Matt Dominguez

No. 88
- Position: Wide receiver

Personal information
- Born: June 27, 1978 (age 47) Georgetown, Texas, U.S.
- Listed height: 6 ft 3 in (1.91 m)
- Listed weight: 222 lb (101 kg)

Career information
- College: Sam Houston State
- NFL draft: 2001: undrafted

Career history
- 2001–2002: Denver Broncos
- 2003: Saskatchewan Roughriders
- 2004: New York Jets*
- 2004–2008: Saskatchewan Roughriders
- * Offseason and/or practice squad member only

Awards and highlights
- Grey Cup champion (2007); CFL West All-Star (2006);
- Stats at Pro Football Reference
- Stats at CFL.ca (archive)

= Matt Dominguez =

American gridiron football player (born 1978)

Matt Pilar Dominguez (born June 27, 1978) is an American former professional football wide receiver. He was originally signed by the Denver Broncos as an undrafted free agent in 2001. He played college football at Sam Houston State.
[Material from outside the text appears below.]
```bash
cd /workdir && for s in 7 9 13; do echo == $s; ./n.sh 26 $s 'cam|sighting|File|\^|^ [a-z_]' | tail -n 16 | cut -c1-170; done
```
Dominguez was also a member of the New York Jets and Saskatchewan Roughriders. He won a Grey Cup with the Roughriders in the 2007 Saskatchewan Roughriders season.

Dominguez along with then teammate Gene Makowsky made a cameo appearance in the Corner Gas episode "Reader Pride".

Coaching
Offensive Co-Ordinator
Riffel High School 2007–2010
Offensive Co-ordinator
Central High School 2010–2013
Offensive Assistant/Wide Receivers Coach
Saskatchewan Selects 2020

==College career==
Dominguez attended Sam Houston State for college where he was the team's MVP twice and the school's first NCAA division I-AA All-American.

==Professional career==

===Denver Broncos===
Dominguez spent time on the Denver Broncos practice squad and played in 12 games with 3 receptions for 27 yards, his first catch came against the Seattle Seahawks on October 14, 2001.

===First stint with Roughriders===
After being released Dominguez was signed by the Roughriders in 2003 and quickly used his size to his advantage and became a fan favourite by gaining over 1,000 yards in his first year.

===New York Jets===
In 2004 Dominguez signed with the New York Jets of the National Football League. He was cut at the end of training camp.

===Second stint with Roughriders===
In 2005, Dominguez tore ligaments in his knee and was lost for the season after two games. Dominguez runs a football camp in Saskatchewan and spends his off-season in Regina with his wife Jennifer and his sons Matthew the 2nd and Marcel and daughter Victoria. He won the 95th Grey Cup in the 2007 CFL season with the Saskatchewan Roughriders.

Dominguez was released by the Roughriders on February 13, 2009, days before he was due a bonus payment and other incentives with two years remaining on his contract.